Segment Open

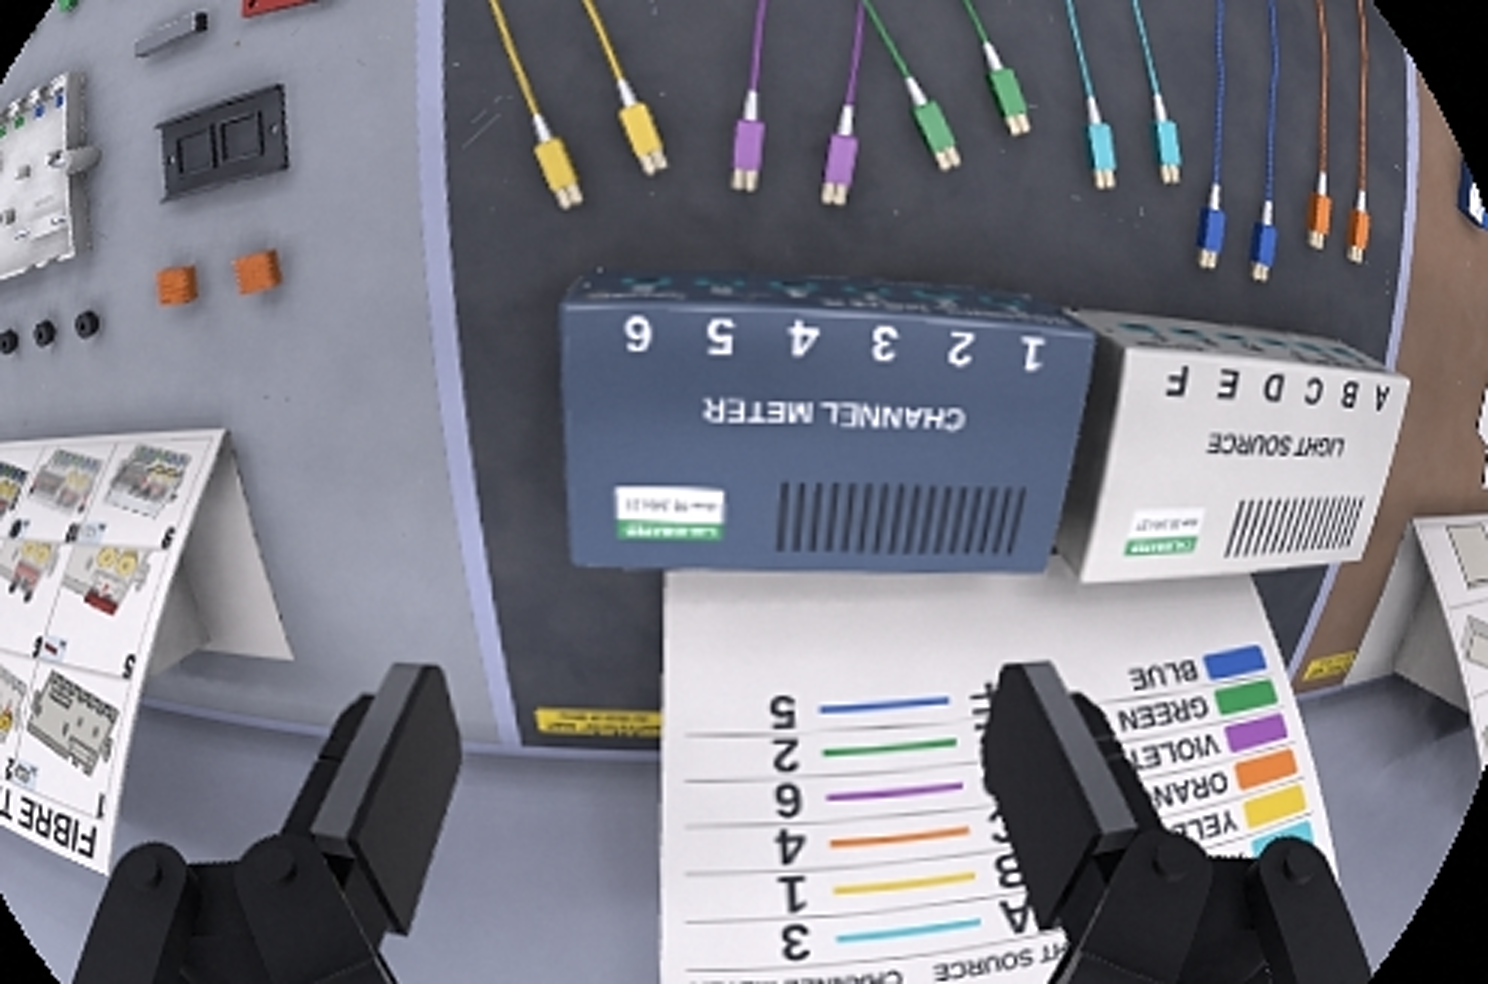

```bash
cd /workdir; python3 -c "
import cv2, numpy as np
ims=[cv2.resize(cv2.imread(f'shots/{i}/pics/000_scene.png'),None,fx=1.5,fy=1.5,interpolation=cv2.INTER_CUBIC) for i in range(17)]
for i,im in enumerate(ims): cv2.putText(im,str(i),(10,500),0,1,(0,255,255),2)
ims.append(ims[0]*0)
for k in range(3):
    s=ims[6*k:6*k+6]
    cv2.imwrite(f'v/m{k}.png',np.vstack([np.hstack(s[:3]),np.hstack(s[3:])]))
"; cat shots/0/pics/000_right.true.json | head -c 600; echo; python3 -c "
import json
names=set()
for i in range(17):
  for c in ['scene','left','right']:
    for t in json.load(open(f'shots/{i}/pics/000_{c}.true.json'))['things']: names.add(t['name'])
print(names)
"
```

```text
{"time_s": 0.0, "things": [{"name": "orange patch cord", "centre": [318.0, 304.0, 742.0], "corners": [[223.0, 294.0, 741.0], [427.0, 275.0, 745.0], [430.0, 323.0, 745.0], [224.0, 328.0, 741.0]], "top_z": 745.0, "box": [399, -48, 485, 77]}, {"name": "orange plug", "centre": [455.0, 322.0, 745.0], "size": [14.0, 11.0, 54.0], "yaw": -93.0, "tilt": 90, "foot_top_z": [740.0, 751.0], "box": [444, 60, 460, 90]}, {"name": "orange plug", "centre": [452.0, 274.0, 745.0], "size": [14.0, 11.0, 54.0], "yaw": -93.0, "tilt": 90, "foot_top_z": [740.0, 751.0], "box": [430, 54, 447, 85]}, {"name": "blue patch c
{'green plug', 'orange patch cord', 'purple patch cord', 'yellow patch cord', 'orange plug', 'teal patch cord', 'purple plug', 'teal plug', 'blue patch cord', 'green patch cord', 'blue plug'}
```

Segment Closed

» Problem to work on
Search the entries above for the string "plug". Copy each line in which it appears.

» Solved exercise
{"time_s": 0.0, "things": [{"name": "orange patch cord", "centre": [318.0, 304.0, 742.0], "corners": [[223.0, 294.0, 741.0], [427.0, 275.0, 745.0], [430.0, 323.0, 745.0], [224.0, 328.0, 741.0]], "top_z": 745.0, "box": [399, -48, 485, 77]}, {"name": "orange plug", "centre": [455.0, 322.0, 745.0], "size": [14.0, 11.0, 54.0], "yaw": -93.0, "tilt": 90, "foot_top_z": [740.0, 751.0], "box": [444, 60, 460, 90]}, {"name": "orange plug", "centre": [452.0, 274.0, 745.0], "size": [14.0, 11.0, 54.0], "yaw": -93.0, "tilt": 90, "foot_top_z": [740.0, 751.0], "box": [430, 54, 447, 85]}, {"name": "blue patch c
{'green plug', 'orange patch cord', 'purple patch cord', 'yellow patch cord', 'orange plug', 'teal patch cord', 'purple plug', 'teal plug', 'blue patch cord', 'green patch cord', 'blue plug'}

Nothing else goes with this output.